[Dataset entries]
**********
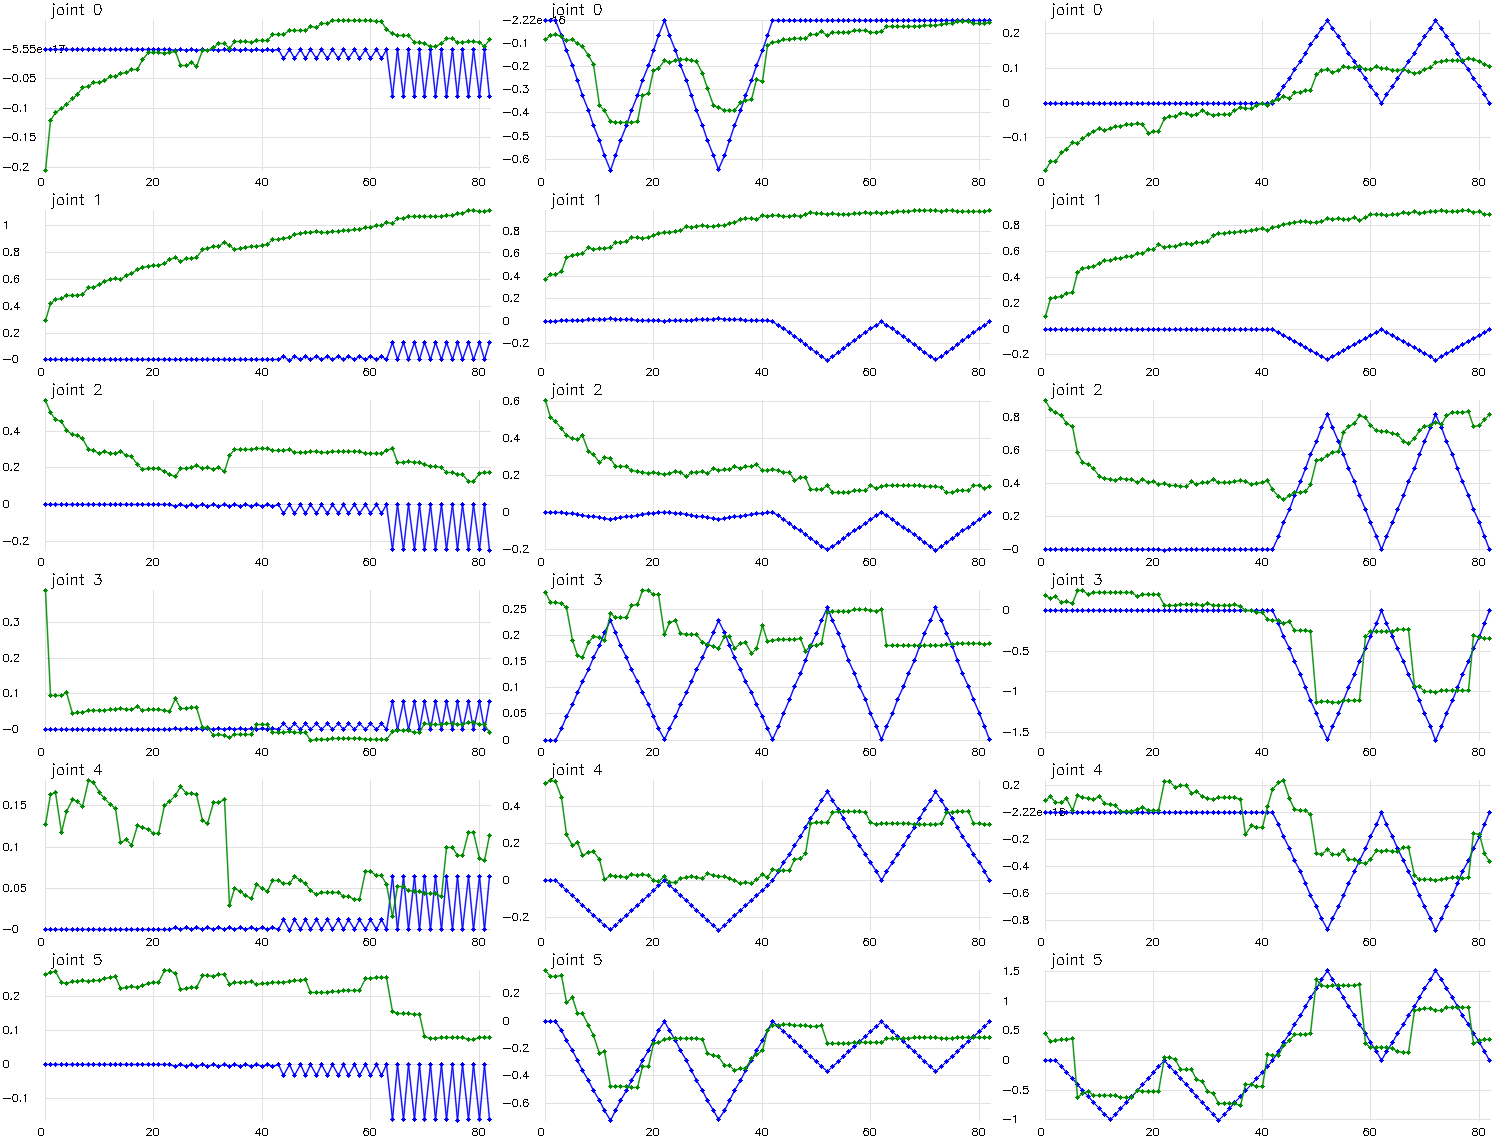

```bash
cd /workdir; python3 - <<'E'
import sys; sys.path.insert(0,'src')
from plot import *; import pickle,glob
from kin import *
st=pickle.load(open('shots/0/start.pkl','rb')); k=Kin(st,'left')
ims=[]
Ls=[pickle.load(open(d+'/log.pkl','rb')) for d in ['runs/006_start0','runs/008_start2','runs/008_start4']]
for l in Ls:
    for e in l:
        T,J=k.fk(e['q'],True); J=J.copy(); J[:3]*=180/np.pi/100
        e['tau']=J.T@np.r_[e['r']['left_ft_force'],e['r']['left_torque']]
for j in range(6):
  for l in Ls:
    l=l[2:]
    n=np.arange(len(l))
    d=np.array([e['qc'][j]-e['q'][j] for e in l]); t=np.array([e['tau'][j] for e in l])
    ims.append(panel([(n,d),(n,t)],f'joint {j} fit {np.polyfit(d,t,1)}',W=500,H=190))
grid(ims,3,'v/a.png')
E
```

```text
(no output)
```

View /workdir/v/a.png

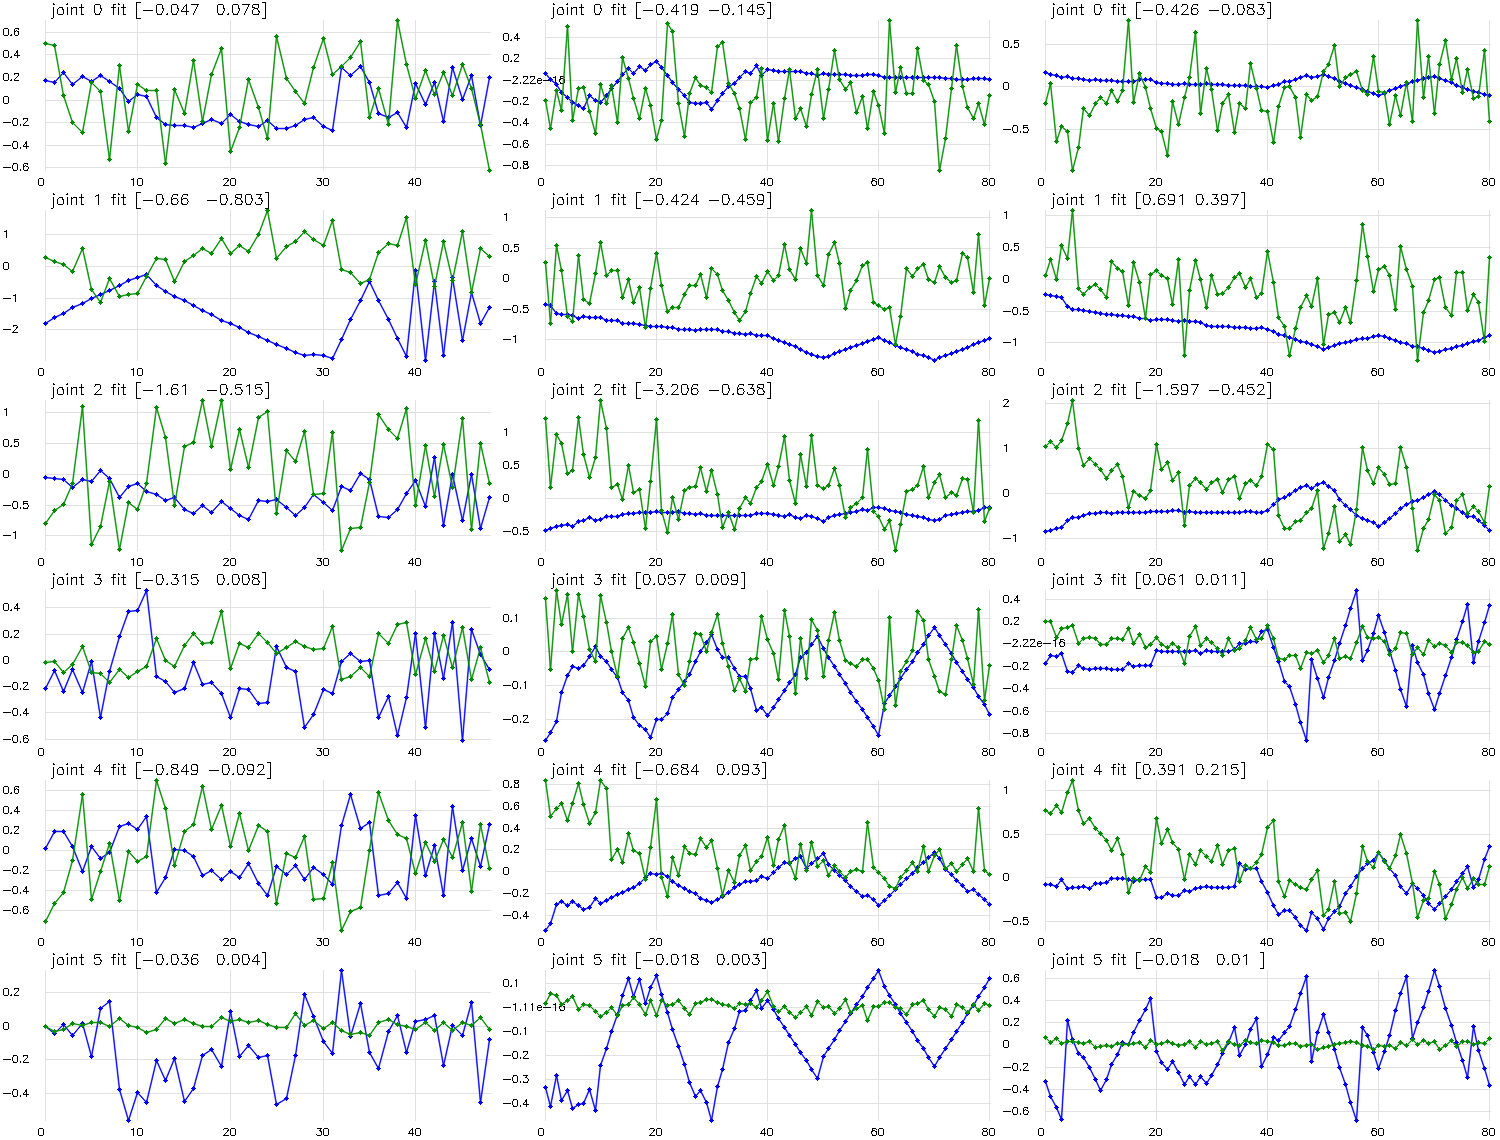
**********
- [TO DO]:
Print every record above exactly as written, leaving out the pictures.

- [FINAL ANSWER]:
```bash
cd /workdir; python3 - <<'E'
import sys; sys.path.insert(0,'src')
from plot import *; import pickle,glob
from kin import *
st=pickle.load(open('shots/0/start.pkl','rb')); k=Kin(st,'left')
ims=[]
Ls=[pickle.load(open(d+'/log.pkl','rb')) for d in ['runs/006_start0','runs/008_start2','runs/008_start4']]
for l in Ls:
    for e in l:
        T,J=k.fk(e['q'],True); J=J.copy(); J[:3]*=180/np.pi/100
        e['tau']=J.T@np.r_[e['r']['left_ft_force'],e['r']['left_torque']]
for j in range(6):
  for l in Ls:
    l=l[2:]
    n=np.arange(len(l))
    d=np.array([e['qc'][j]-e['q'][j] for e in l]); t=np.array([e['tau'][j] for e in l])
    ims.append(panel([(n,d),(n,t)],f'joint {j} fit {np.polyfit(d,t,1)}',W=500,H=190))
grid(ims,3,'v/a.png')
E
```

```text
(no output)
```

View /workdir/v/a.png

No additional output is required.